Guatemala City Travel Blog› entry 22 of 36 › view all entries
December 11th, 2008 – by: mrpibba
When I awoke I was still in feverish, a rude porcupine rambling about my stomach, my mattress an oversized sweatsponge, sheets and blankets wrapped around my shivering body like coverall sweatbands. My return to San Pedro La Laguna, until this morning, was tortured, night and day tossing in bed, unable to purge whatever demon plagued me (in what, although contrary to my beliefs, may be a divine reprimand for my return to false pre-meal prayer, my thrice daily ode to the Carolina Panthers and Davidson Wildcats). Yesterday I feigned focus in my four hour return to Spanish class, hoping the Ciproflaxacin would keep calm my screaming bowels until noon, pushing tortilla-tinted burps out the side of my mouth, away from Mildred.
I know my perception of Guatemala City is skewed for having passed my stay with the monied few, chauffeured about -- and thus kept clear of public buses which, statistically speaking, are as likely to lead you into armed robbery as they are your intended destination -- pampered as though wholly incapable, but I loved to contrast to San Pedro. Major cities are fascinating beasts, hubs where gang-controlled corridors of cracked concrete and graffiti and razor wire border zones of plush highrises and residences -- and the requisite razorwire!
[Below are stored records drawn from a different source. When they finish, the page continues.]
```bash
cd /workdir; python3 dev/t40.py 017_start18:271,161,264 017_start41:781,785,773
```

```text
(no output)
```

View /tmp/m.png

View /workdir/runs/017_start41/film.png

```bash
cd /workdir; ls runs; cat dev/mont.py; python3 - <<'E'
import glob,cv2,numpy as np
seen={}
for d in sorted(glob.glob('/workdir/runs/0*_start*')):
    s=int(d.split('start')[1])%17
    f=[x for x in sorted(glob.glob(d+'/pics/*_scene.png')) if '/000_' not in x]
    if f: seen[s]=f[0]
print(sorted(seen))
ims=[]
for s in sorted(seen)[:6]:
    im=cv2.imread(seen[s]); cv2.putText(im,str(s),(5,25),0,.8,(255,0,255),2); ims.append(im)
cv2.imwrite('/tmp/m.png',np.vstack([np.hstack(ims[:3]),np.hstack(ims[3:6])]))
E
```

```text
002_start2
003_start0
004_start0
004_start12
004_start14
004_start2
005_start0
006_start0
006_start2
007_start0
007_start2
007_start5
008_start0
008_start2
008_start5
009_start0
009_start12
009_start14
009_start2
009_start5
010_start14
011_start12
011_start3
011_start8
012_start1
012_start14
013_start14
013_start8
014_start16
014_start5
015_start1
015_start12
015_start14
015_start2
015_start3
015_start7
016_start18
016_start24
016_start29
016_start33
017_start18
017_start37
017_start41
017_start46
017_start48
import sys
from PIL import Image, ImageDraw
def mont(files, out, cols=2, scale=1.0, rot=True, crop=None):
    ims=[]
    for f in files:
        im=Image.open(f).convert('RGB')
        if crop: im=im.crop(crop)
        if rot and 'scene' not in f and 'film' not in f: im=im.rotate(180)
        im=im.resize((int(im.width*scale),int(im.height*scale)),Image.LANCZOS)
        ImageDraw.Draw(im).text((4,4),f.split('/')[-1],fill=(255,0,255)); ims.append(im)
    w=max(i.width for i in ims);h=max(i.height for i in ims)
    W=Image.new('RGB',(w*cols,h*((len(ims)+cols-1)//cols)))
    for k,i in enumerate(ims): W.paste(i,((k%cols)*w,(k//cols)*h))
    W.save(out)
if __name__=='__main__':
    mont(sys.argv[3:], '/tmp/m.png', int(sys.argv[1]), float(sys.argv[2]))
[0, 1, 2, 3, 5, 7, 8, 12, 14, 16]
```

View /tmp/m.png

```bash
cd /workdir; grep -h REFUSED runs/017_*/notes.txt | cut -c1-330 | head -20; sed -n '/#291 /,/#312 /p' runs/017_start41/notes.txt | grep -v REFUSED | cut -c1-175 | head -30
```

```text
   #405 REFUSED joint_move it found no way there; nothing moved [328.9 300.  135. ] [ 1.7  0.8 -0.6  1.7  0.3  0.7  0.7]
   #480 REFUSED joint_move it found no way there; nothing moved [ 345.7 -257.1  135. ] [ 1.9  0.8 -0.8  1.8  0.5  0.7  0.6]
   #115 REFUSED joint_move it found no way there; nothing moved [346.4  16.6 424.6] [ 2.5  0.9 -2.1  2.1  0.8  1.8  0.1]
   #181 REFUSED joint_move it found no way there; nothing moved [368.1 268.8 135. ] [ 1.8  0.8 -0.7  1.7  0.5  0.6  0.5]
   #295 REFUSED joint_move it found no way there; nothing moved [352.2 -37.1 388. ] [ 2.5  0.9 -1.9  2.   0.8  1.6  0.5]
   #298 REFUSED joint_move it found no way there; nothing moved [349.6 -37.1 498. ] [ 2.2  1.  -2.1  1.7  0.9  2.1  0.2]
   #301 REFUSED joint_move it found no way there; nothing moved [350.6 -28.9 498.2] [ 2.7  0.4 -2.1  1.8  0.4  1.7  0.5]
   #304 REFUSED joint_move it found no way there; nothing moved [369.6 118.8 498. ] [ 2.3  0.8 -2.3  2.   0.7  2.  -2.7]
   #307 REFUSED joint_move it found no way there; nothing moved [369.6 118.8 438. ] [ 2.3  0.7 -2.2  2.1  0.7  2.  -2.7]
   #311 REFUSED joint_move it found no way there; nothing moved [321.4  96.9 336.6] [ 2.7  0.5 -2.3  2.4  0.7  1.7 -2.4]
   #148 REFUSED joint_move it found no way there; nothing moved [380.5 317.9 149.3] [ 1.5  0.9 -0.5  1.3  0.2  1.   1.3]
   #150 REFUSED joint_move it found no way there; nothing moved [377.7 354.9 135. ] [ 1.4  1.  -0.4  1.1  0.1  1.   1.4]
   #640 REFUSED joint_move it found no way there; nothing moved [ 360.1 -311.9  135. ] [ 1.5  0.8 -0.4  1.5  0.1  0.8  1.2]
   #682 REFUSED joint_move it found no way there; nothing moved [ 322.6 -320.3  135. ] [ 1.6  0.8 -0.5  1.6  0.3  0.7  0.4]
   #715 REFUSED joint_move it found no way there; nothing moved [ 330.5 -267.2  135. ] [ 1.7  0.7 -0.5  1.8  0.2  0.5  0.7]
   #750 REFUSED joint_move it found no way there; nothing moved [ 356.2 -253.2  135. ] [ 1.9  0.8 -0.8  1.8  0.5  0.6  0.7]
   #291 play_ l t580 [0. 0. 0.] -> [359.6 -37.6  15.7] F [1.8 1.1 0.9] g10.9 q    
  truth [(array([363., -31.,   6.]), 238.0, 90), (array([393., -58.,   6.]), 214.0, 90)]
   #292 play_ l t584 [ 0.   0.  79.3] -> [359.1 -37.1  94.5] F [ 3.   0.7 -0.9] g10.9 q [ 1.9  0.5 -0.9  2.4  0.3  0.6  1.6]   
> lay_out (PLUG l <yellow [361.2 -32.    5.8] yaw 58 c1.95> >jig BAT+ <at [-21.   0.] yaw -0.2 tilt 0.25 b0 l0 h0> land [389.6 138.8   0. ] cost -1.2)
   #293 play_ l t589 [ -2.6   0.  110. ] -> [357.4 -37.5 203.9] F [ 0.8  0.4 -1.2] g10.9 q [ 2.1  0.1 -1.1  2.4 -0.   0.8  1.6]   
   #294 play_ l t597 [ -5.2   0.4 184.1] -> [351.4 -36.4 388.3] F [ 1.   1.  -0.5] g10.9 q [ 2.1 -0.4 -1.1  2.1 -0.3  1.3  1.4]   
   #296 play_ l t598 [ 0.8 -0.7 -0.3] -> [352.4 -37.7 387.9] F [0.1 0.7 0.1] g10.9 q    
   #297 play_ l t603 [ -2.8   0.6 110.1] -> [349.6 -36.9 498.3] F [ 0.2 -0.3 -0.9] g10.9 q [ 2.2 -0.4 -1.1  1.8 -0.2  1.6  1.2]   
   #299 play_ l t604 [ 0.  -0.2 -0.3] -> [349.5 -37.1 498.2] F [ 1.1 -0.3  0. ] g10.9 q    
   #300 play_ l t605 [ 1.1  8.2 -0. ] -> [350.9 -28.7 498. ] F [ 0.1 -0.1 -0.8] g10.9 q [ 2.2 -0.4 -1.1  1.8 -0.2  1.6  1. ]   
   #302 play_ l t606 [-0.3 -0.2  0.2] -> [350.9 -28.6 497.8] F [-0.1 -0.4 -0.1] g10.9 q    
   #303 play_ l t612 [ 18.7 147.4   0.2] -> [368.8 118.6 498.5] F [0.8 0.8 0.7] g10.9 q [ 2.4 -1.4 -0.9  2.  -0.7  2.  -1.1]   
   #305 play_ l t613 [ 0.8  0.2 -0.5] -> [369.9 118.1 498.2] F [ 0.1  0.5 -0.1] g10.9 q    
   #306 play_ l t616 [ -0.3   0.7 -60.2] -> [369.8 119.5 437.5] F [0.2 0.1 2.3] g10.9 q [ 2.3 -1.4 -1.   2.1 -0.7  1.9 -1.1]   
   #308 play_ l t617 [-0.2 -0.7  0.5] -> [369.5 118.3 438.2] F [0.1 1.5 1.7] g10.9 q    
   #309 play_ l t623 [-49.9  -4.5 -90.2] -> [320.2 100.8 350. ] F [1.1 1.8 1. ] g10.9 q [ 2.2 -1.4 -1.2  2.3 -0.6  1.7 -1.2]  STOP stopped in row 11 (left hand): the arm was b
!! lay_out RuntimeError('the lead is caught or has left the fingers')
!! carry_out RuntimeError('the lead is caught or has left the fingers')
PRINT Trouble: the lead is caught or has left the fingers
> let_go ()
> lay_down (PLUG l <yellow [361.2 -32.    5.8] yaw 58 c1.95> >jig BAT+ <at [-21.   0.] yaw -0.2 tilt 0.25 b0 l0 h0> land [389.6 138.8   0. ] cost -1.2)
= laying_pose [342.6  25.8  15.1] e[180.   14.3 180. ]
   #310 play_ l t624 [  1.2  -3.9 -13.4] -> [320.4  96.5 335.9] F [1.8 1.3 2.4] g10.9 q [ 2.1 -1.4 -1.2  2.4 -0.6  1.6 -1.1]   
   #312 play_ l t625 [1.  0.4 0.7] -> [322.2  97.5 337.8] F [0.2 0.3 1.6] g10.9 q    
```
December 7th, national event Quema Del Diablo is another Chapin excuse for drinking, fireworks and burning trash in the streets -- much like sports celebrations in West Virginia. At 6pm our party of adults and kids -- gathered at Ana Maria's for an unrelated fundraiser - congregated in the streets where several paper-machè devils strapped with belts of firecrackers were torched, flaming and exploding until only crude wire frames remained, kids running wild with sparklers, bottle rockets launching in quick procession. This, as was transpiring on our block, transpired across Guatemala, and Roberto assured my with considerably more mayhem (and excitement) when perpetrated by the less safety conscious.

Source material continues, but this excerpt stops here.